Leading power SCET analysis of $e^+ e^- \to J/ψg g$
Zhi-Hai Lin, Guohuai Zhu
TL;DR
This paper investigates the endpoint behavior of the color-singlet $J/\psi gg$ production in $e^+e^-$ annihilation. It employs a leading-power SCET framework matched to NRQCD, factorizes the rate into hard, jet, and ultrasoft functions, and performs Sudakov resummation to obtain a suppressed endpoint $J/\psi$ momentum spectrum. A surprising finding is a large discrepancy between NRQCD and tree-level SCET in the endpoint region even before resummation, mirroring observations in radiative $\Upsilon$ decays and suggesting missing power-suppressed contributions or limitations of the leading SCET expansion. To address the full kinematic range, the authors propose an interpolation between NRQCD and resummed SCET and discuss the implications for angular distributions and future refinements.
Abstract
Recently, Belle and BaBar Collaborations observed surprising suppression in the endpoint $J/ψ$ spectrum, which stimulates us to examine the endpoint behaviors of the $e^+ e^- \to J/ψgg$ production.

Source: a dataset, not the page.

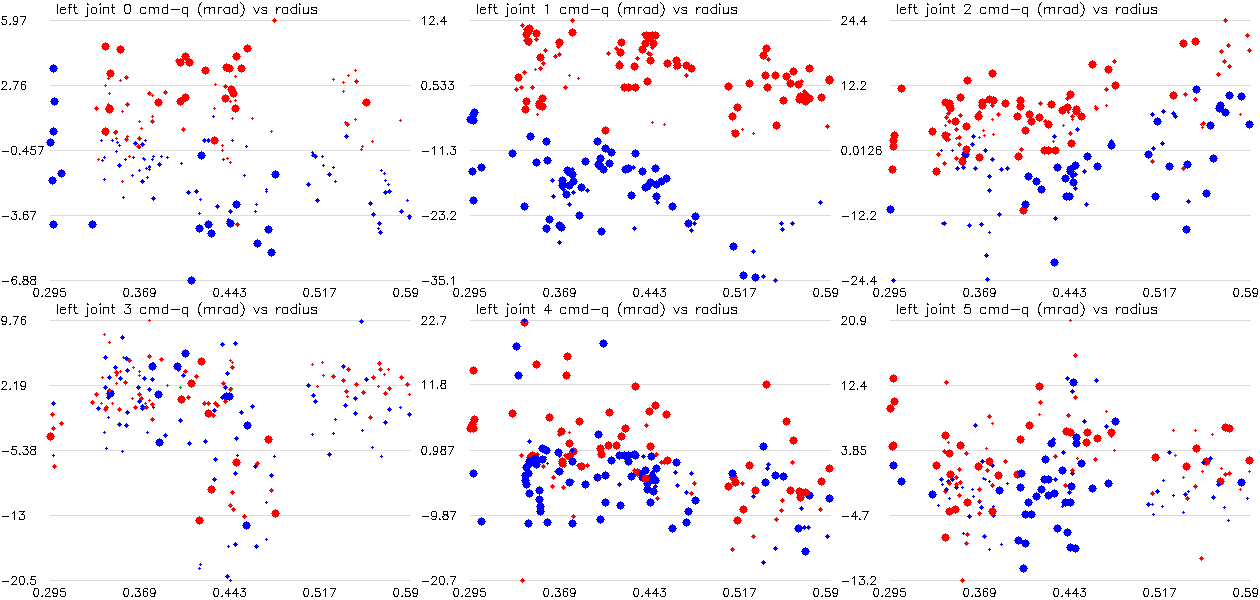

We calculate the $J/ψ$ momentum and angular distributions for this process within the framework of the soft-collinear effective theory (SCET). The decreasing spectrum in the endpoint region is obtained by summing the Sudakov logarithms. We also find a large discrepancy between the NRQCD and SCET spectrum in the endpoint region even before the large logarithms are summed, which is probably due to the fact that only the scalar structure of the two-gluon system is picked out in the leading power expansion. A comparison with the process $Υ\to γgg$ is made.